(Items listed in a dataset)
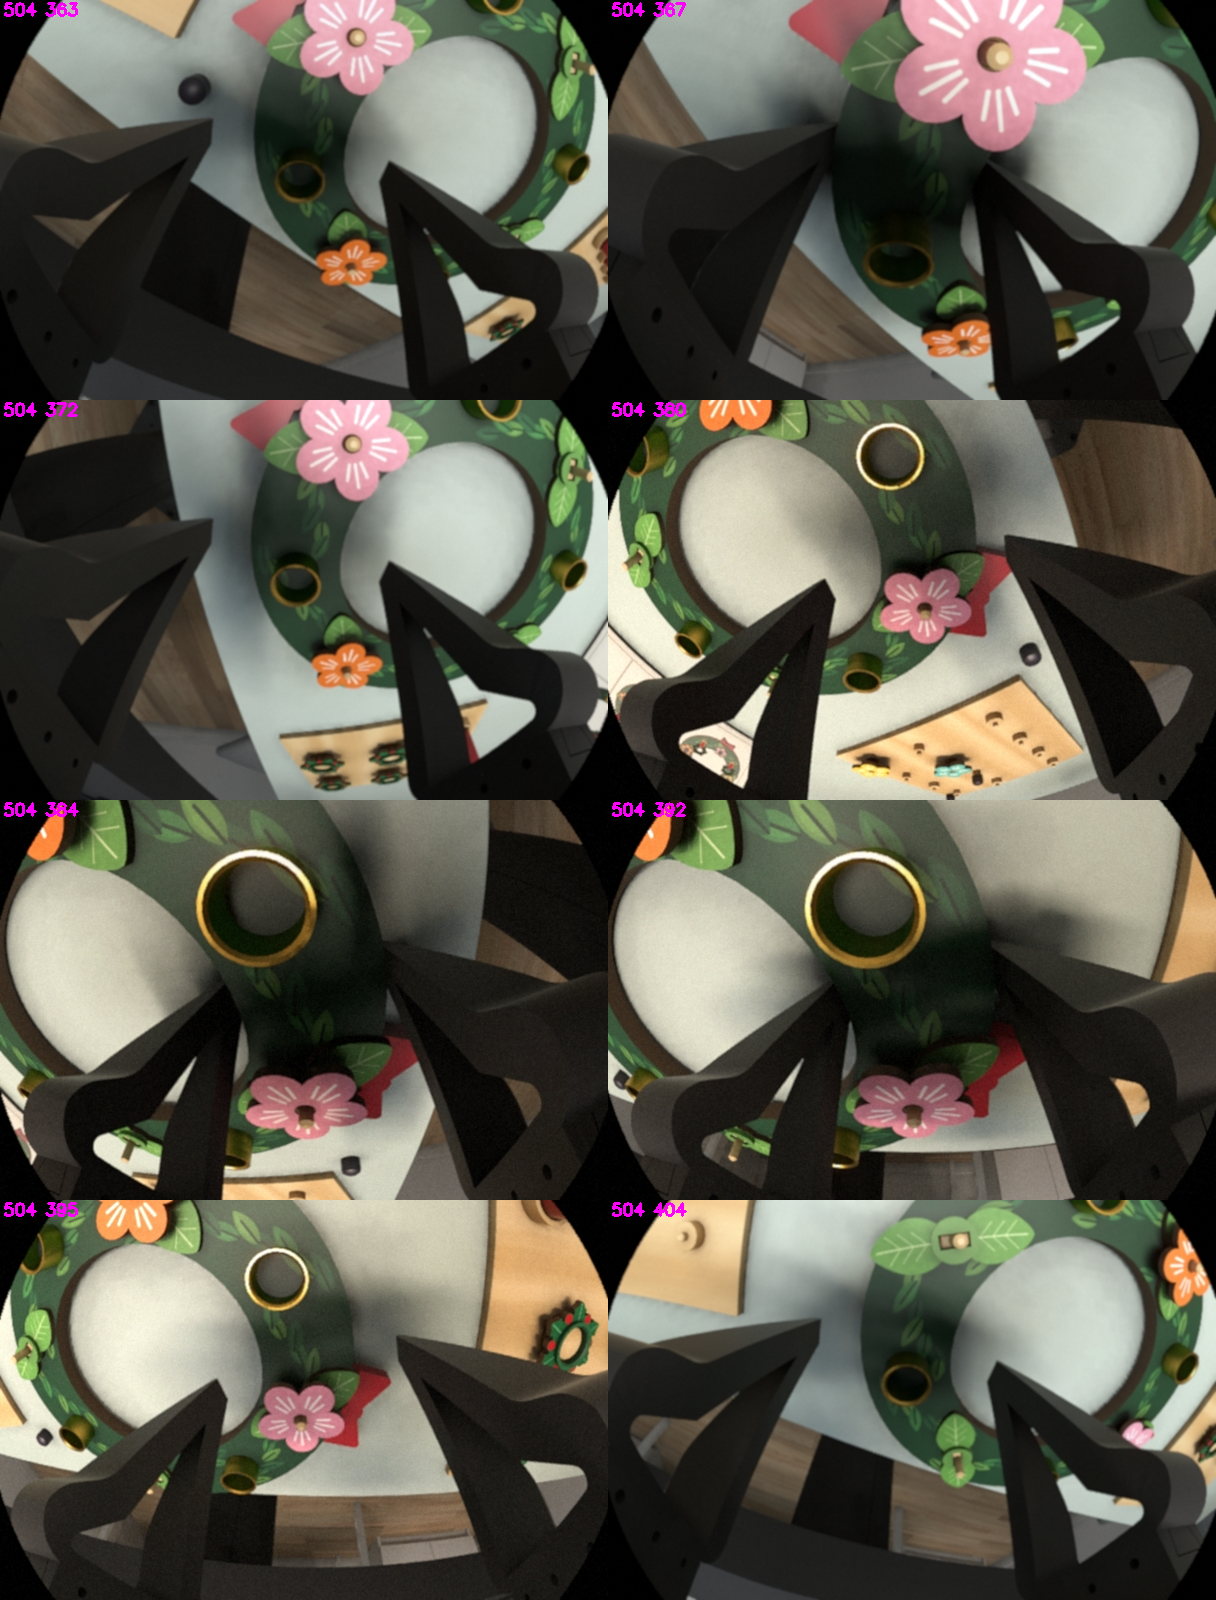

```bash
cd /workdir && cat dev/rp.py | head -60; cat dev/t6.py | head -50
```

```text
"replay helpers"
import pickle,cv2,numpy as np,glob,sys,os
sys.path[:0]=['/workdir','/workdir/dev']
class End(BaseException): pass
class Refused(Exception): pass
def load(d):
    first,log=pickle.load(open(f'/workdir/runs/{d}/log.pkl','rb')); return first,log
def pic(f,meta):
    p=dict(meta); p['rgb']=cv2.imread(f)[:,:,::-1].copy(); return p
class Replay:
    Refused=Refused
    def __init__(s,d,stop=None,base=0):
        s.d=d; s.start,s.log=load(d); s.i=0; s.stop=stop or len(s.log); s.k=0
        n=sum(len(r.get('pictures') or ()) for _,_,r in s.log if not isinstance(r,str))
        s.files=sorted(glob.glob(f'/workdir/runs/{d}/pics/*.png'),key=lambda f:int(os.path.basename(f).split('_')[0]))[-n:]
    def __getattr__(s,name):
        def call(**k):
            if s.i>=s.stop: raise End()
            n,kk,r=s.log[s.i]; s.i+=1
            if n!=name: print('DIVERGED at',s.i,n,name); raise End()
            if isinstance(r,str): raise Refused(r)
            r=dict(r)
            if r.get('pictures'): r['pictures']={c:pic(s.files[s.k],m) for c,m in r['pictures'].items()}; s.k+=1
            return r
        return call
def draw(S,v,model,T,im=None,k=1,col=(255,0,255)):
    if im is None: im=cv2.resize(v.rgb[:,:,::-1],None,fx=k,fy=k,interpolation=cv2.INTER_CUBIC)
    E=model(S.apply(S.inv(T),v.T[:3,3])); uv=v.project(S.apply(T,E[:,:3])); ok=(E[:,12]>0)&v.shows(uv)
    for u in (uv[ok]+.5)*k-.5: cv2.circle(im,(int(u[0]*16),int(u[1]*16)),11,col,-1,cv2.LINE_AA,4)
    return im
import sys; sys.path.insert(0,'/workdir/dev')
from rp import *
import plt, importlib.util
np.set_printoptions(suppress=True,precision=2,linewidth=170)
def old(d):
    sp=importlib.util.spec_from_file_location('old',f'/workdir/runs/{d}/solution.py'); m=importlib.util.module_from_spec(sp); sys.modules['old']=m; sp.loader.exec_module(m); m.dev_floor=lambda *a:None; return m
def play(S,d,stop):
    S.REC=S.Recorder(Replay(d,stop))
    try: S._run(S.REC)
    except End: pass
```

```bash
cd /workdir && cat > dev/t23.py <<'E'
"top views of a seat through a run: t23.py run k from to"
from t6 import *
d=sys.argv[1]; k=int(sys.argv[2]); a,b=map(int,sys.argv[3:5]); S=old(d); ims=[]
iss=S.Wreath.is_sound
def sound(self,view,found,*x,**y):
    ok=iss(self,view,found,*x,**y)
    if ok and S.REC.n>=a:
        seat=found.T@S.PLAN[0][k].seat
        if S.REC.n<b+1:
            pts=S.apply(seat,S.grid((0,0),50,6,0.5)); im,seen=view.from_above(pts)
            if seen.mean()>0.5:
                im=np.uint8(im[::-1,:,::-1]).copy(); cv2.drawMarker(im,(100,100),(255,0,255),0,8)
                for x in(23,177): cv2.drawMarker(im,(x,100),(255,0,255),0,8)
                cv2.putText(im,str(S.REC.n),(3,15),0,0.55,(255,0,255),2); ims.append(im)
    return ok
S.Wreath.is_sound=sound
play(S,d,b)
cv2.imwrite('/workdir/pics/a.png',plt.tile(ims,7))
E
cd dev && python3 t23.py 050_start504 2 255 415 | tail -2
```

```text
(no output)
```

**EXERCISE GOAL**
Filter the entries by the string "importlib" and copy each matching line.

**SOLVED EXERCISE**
import plt, importlib.util
    sp=importlib.util.spec_from_file_location('old',f'/workdir/runs/{d}/solution.py'); m=importlib.util.module_from_spec(sp); sys.modules['old']=m; sp.loader.exec_module(m); m.dev_floor=lambda *a:None; return m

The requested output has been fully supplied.